Dana jutaan dolar yang didonasikan untuk pemberantasan malaria telah dicuri dalam beberapa tahun terakhir. Dana tersebut bahkan mencapai ratusan juta dolar, jauh melebihi dugaan pencurian sebelumnya.
Penyelidikan internal oleh Global Fund to Fight AIDS, Tuberculosis and Malaria dalam dua bulan meluncurkan program anti-korupsi baru setelah dokumen rahasia yang diterima The Associated Press seperti dikutip Time merinci penipuan dalam bentuk hibah.
Dalam dokumen internal merinci adanya pencurian obat. Hasilnya mengidentifikasikan ada 13 negara terutama di Afrika, di mana ratusan jutaan dolar obat malaria telah hilang.
Menurut laporan tersebut, hasil pencurian obat itu dijual di pasar gelap yang tampak semakin meningkat dan semakin canggih.
Juru bicara Global Fund, Jon Liden, hanya menerangkan garis besar informasi tapi tidak mengomentari jumlah angka pencurian tersebut.
"Kami menganggap ini sangat serius dan kami akan melakukan apa yang diperlukan untuk melindungi investasi kita," jelas Jon Liden, seperti dilansir Time, Kamis (21/4/2011).
Malaria menginfeksi lebih dari 250 juta orang setiap tahun, menewaskan sekitar 1 juta, yang sebagian besar dari mereka adalah anak-anak di Afrika.
Karena banyak permintaan obat malaria untuk apotek dan pihak swasta, pencurian obat ini lebih mudah dijual dibandingkan obat untuk penyakit lain seperti AIDS, yang sebagian besar dibagikan di klinik kesehatan.
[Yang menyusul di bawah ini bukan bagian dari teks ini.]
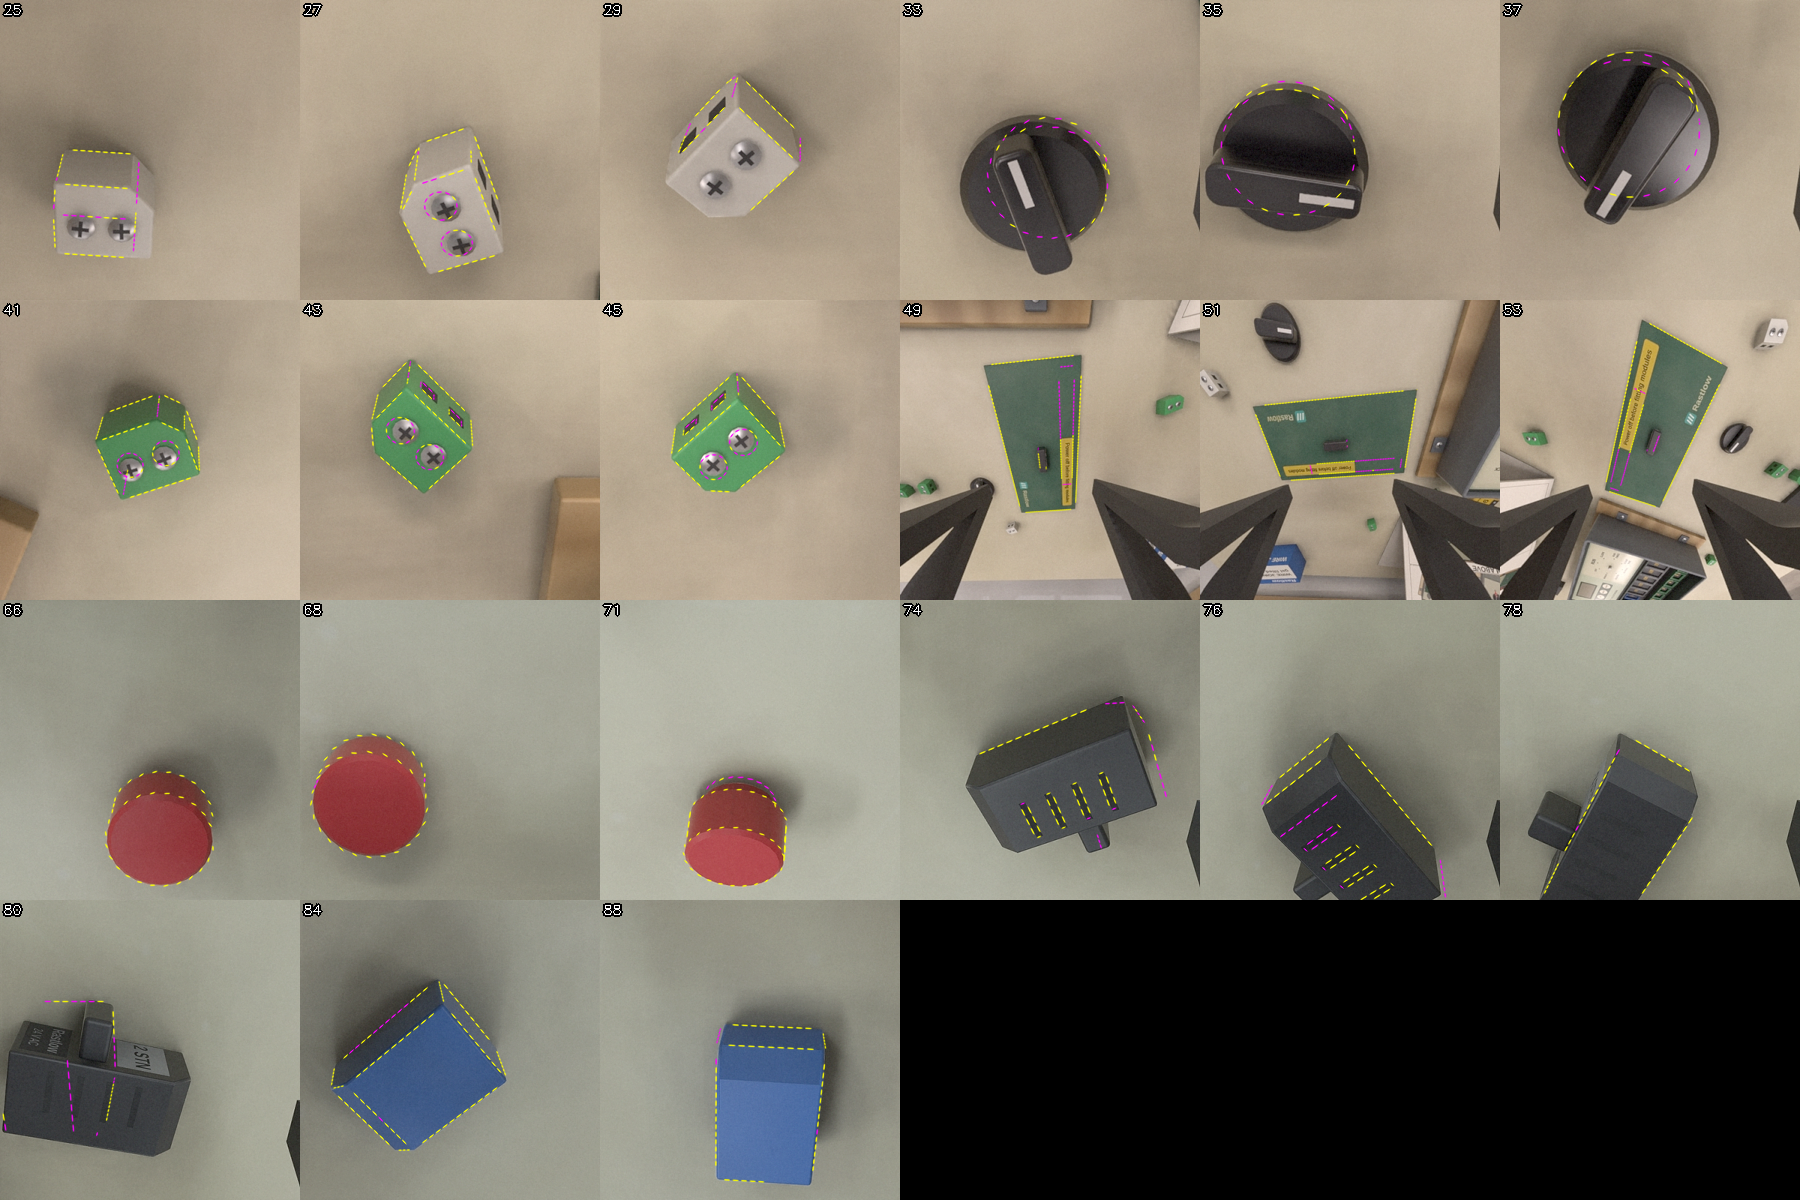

Setelah menemukan ruang lingkup pencurian obat malaria, Global Fund langsung bertindak cepat dengan cara menangguhkan hibah untuk obat-obatan yang disimpan di gudang pemerintah seperti di Swaziland dan Malawi, Afrika.
Laporan tersebut menyebutkan bahwa obat malaria senilai 2,5 juta dolar telah dicuri di Togo, Tanzania, Sierra Leone, Swaziland dan Kamboja, terutama selama tahun 2009 hingga 2011.
Jumlah spesifik tidak diketahui untuk sembilan negara lainnya, semua di Afrika, termasuk Nigeria dan Kenya, di mana Global Fund memiliki program besar.
Hasil penelitian menunjukkan nilai total obat curian jauh melebihi angka 2,5 juta dolar. Di Tanzania saja, dana dari para tersangka senilai 200 juta dolar untuk pil malaria yang dicuri.
Inspektur Jenderal Global Fund mulai menyelidiki dugaan pencurian obat anti-malaria terorganisir di negara-negara Afrika, setelah menemukan bahwa obat-obat tersebut berakhir di rak toko obat di negara-negara Afrika, bukannya diberikan kepada pasien secara gratis.
Dokumen yang merupakan hasil investigasi menunjukkan bahwa pada sekitar 70 persen kasus, obat-obatan yang dicuri di gudang pemerintah dioperasikan oleh personel keamanan, manajer gudang dan dokter.
"Kasus-kasus menunjukkan bahwa penyalahgunaan obat terutama terorganisasi dengan baik dan direncanakan oleh orang dalam dengan memalsukan dokumen. Dokumen juga menunjukkan bahwa obat curian dikapalkan ke negara lain untuk dijual kembali, 1 jam setelah kedatangan," kata satu laporan.
Beberapa ahli mengatakan sistem distribusi obat Global Fund perlu dirombak.
"Jika obat yang ditempatkan di sebuah gudang hanya menunggu untuk dicuri, kita perlu mencari cara yang berbeda untuk memastikan orang-orang yang membutuhkan (obat malaria) benar-benar mendapatkannya," kata David Sullivan, pakar malaria di Johns Hopkins Bloomberg School of Public Health di Baltimore.